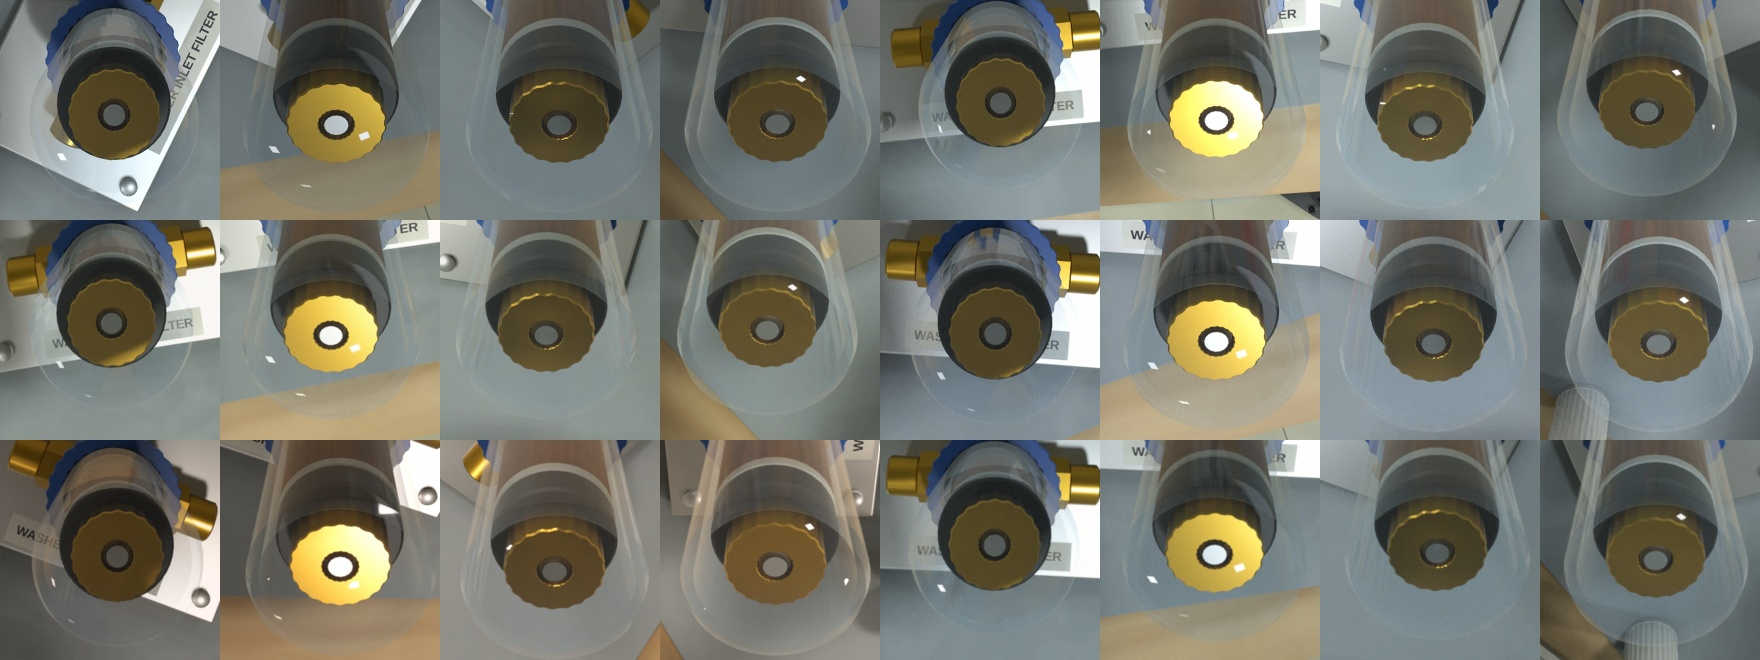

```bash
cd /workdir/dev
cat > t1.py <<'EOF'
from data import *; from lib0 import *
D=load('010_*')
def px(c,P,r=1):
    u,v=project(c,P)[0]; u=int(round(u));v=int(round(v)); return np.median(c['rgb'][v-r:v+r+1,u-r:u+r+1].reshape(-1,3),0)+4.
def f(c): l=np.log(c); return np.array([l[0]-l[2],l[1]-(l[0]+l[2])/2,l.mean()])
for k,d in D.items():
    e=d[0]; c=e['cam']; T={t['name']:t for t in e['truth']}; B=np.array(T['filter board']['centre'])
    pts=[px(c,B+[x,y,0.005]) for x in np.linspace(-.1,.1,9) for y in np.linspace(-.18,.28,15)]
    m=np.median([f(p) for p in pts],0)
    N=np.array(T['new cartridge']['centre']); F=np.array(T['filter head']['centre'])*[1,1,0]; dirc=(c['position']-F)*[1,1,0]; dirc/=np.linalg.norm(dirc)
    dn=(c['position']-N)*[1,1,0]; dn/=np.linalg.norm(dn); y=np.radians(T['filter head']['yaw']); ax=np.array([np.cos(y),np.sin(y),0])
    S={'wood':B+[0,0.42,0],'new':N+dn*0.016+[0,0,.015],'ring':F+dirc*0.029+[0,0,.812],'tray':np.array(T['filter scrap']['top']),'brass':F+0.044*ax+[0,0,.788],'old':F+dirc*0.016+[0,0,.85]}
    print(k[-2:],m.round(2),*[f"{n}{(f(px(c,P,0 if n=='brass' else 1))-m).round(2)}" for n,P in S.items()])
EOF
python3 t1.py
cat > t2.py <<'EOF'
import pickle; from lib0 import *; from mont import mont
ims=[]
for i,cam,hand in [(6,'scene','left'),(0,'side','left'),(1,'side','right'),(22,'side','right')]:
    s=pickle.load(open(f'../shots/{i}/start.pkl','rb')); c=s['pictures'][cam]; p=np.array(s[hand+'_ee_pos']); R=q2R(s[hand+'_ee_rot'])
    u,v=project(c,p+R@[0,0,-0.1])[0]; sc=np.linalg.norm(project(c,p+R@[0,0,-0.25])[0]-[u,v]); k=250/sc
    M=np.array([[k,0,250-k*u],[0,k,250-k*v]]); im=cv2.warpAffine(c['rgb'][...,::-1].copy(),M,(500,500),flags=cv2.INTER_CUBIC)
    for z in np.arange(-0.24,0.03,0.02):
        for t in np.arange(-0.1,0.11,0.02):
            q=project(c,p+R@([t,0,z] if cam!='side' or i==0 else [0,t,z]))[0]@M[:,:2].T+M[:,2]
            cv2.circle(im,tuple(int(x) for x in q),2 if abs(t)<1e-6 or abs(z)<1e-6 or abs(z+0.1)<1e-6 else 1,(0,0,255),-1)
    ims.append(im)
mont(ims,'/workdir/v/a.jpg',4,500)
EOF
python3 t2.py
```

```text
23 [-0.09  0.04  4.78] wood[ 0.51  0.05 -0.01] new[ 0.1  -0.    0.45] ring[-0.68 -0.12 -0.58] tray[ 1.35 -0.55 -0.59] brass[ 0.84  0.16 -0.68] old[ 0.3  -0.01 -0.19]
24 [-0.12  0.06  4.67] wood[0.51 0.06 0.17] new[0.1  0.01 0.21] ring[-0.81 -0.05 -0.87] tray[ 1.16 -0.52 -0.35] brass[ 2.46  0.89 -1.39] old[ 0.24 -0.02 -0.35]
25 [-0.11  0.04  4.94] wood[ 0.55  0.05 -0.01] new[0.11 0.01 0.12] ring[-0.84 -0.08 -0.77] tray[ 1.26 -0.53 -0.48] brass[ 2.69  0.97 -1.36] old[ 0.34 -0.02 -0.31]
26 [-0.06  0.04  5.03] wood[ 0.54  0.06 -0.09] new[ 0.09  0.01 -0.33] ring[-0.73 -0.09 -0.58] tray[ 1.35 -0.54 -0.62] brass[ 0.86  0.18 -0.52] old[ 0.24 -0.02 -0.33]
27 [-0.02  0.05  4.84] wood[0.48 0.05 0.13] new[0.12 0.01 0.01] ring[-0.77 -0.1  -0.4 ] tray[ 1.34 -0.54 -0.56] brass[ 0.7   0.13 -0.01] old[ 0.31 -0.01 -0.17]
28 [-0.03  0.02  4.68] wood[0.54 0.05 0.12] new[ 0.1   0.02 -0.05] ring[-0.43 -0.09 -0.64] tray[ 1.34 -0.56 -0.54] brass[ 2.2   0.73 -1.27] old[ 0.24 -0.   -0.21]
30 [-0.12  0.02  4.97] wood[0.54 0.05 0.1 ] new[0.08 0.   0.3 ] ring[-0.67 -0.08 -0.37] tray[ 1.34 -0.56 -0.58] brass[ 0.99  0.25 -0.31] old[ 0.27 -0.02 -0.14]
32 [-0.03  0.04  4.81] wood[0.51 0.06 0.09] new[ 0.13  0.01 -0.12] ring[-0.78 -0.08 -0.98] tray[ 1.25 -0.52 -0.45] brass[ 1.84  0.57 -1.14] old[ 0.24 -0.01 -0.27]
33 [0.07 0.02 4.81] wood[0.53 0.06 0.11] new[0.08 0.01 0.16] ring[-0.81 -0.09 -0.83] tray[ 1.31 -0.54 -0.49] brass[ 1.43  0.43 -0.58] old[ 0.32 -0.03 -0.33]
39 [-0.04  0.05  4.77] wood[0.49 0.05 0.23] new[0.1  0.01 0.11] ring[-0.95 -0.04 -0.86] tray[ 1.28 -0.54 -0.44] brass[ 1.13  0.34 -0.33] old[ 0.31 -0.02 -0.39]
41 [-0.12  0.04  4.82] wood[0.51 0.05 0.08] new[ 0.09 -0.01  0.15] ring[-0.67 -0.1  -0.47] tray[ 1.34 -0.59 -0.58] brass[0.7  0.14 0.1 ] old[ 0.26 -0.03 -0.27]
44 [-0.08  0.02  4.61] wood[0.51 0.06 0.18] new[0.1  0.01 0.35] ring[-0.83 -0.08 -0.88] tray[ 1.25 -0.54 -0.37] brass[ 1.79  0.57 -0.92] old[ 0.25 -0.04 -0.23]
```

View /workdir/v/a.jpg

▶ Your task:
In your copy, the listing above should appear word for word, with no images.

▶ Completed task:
```bash
cd /workdir/dev
cat > t1.py <<'EOF'
from data import *; from lib0 import *
D=load('010_*')
def px(c,P,r=1):
    u,v=project(c,P)[0]; u=int(round(u));v=int(round(v)); return np.median(c['rgb'][v-r:v+r+1,u-r:u+r+1].reshape(-1,3),0)+4.
def f(c): l=np.log(c); return np.array([l[0]-l[2],l[1]-(l[0]+l[2])/2,l.mean()])
for k,d in D.items():
    e=d[0]; c=e['cam']; T={t['name']:t for t in e['truth']}; B=np.array(T['filter board']['centre'])
    pts=[px(c,B+[x,y,0.005]) for x in np.linspace(-.1,.1,9) for y in np.linspace(-.18,.28,15)]
    m=np.median([f(p) for p in pts],0)
    N=np.array(T['new cartridge']['centre']); F=np.array(T['filter head']['centre'])*[1,1,0]; dirc=(c['position']-F)*[1,1,0]; dirc/=np.linalg.norm(dirc)
    dn=(c['position']-N)*[1,1,0]; dn/=np.linalg.norm(dn); y=np.radians(T['filter head']['yaw']); ax=np.array([np.cos(y),np.sin(y),0])
    S={'wood':B+[0,0.42,0],'new':N+dn*0.016+[0,0,.015],'ring':F+dirc*0.029+[0,0,.812],'tray':np.array(T['filter scrap']['top']),'brass':F+0.044*ax+[0,0,.788],'old':F+dirc*0.016+[0,0,.85]}
    print(k[-2:],m.round(2),*[f"{n}{(f(px(c,P,0 if n=='brass' else 1))-m).round(2)}" for n,P in S.items()])
EOF
python3 t1.py
cat > t2.py <<'EOF'
import pickle; from lib0 import *; from mont import mont
ims=[]
for i,cam,hand in [(6,'scene','left'),(0,'side','left'),(1,'side','right'),(22,'side','right')]:
    s=pickle.load(open(f'../shots/{i}/start.pkl','rb')); c=s['pictures'][cam]; p=np.array(s[hand+'_ee_pos']); R=q2R(s[hand+'_ee_rot'])
    u,v=project(c,p+R@[0,0,-0.1])[0]; sc=np.linalg.norm(project(c,p+R@[0,0,-0.25])[0]-[u,v]); k=250/sc
    M=np.array([[k,0,250-k*u],[0,k,250-k*v]]); im=cv2.warpAffine(c['rgb'][...,::-1].copy(),M,(500,500),flags=cv2.INTER_CUBIC)
    for z in np.arange(-0.24,0.03,0.02):
        for t in np.arange(-0.1,0.11,0.02):
            q=project(c,p+R@([t,0,z] if cam!='side' or i==0 else [0,t,z]))[0]@M[:,:2].T+M[:,2]
            cv2.circle(im,tuple(int(x) for x in q),2 if abs(t)<1e-6 or abs(z)<1e-6 or abs(z+0.1)<1e-6 else 1,(0,0,255),-1)
    ims.append(im)
mont(ims,'/workdir/v/a.jpg',4,500)
EOF
python3 t2.py
```

```text
23 [-0.09  0.04  4.78] wood[ 0.51  0.05 -0.01] new[ 0.1  -0.    0.45] ring[-0.68 -0.12 -0.58] tray[ 1.35 -0.55 -0.59] brass[ 0.84  0.16 -0.68] old[ 0.3  -0.01 -0.19]
24 [-0.12  0.06  4.67] wood[0.51 0.06 0.17] new[0.1  0.01 0.21] ring[-0.81 -0.05 -0.87] tray[ 1.16 -0.52 -0.35] brass[ 2.46  0.89 -1.39] old[ 0.24 -0.02 -0.35]
25 [-0.11  0.04  4.94] wood[ 0.55  0.05 -0.01] new[0.11 0.01 0.12] ring[-0.84 -0.08 -0.77] tray[ 1.26 -0.53 -0.48] brass[ 2.69  0.97 -1.36] old[ 0.34 -0.02 -0.31]
26 [-0.06  0.04  5.03] wood[ 0.54  0.06 -0.09] new[ 0.09  0.01 -0.33] ring[-0.73 -0.09 -0.58] tray[ 1.35 -0.54 -0.62] brass[ 0.86  0.18 -0.52] old[ 0.24 -0.02 -0.33]
27 [-0.02  0.05  4.84] wood[0.48 0.05 0.13] new[0.12 0.01 0.01] ring[-0.77 -0.1  -0.4 ] tray[ 1.34 -0.54 -0.56] brass[ 0.7   0.13 -0.01] old[ 0.31 -0.01 -0.17]
28 [-0.03  0.02  4.68] wood[0.54 0.05 0.12] new[ 0.1   0.02 -0.05] ring[-0.43 -0.09 -0.64] tray[ 1.34 -0.56 -0.54] brass[ 2.2   0.73 -1.27] old[ 0.24 -0.   -0.21]
30 [-0.12  0.02  4.97] wood[0.54 0.05 0.1 ] new[0.08 0.   0.3 ] ring[-0.67 -0.08 -0.37] tray[ 1.34 -0.56 -0.58] brass[ 0.99  0.25 -0.31] old[ 0.27 -0.02 -0.14]
32 [-0.03  0.04  4.81] wood[0.51 0.06 0.09] new[ 0.13  0.01 -0.12] ring[-0.78 -0.08 -0.98] tray[ 1.25 -0.52 -0.45] brass[ 1.84  0.57 -1.14] old[ 0.24 -0.01 -0.27]
33 [0.07 0.02 4.81] wood[0.53 0.06 0.11] new[0.08 0.01 0.16] ring[-0.81 -0.09 -0.83] tray[ 1.31 -0.54 -0.49] brass[ 1.43  0.43 -0.58] old[ 0.32 -0.03 -0.33]
39 [-0.04  0.05  4.77] wood[0.49 0.05 0.23] new[0.1  0.01 0.11] ring[-0.95 -0.04 -0.86] tray[ 1.28 -0.54 -0.44] brass[ 1.13  0.34 -0.33] old[ 0.31 -0.02 -0.39]
41 [-0.12  0.04  4.82] wood[0.51 0.05 0.08] new[ 0.09 -0.01  0.15] ring[-0.67 -0.1  -0.47] tray[ 1.34 -0.59 -0.58] brass[0.7  0.14 0.1 ] old[ 0.26 -0.03 -0.27]
44 [-0.08  0.02  4.61] wood[0.51 0.06 0.18] new[0.1  0.01 0.35] ring[-0.83 -0.08 -0.88] tray[ 1.25 -0.54 -0.37] brass[ 1.79  0.57 -0.92] old[ 0.25 -0.04 -0.23]
```

View /workdir/v/a.jpg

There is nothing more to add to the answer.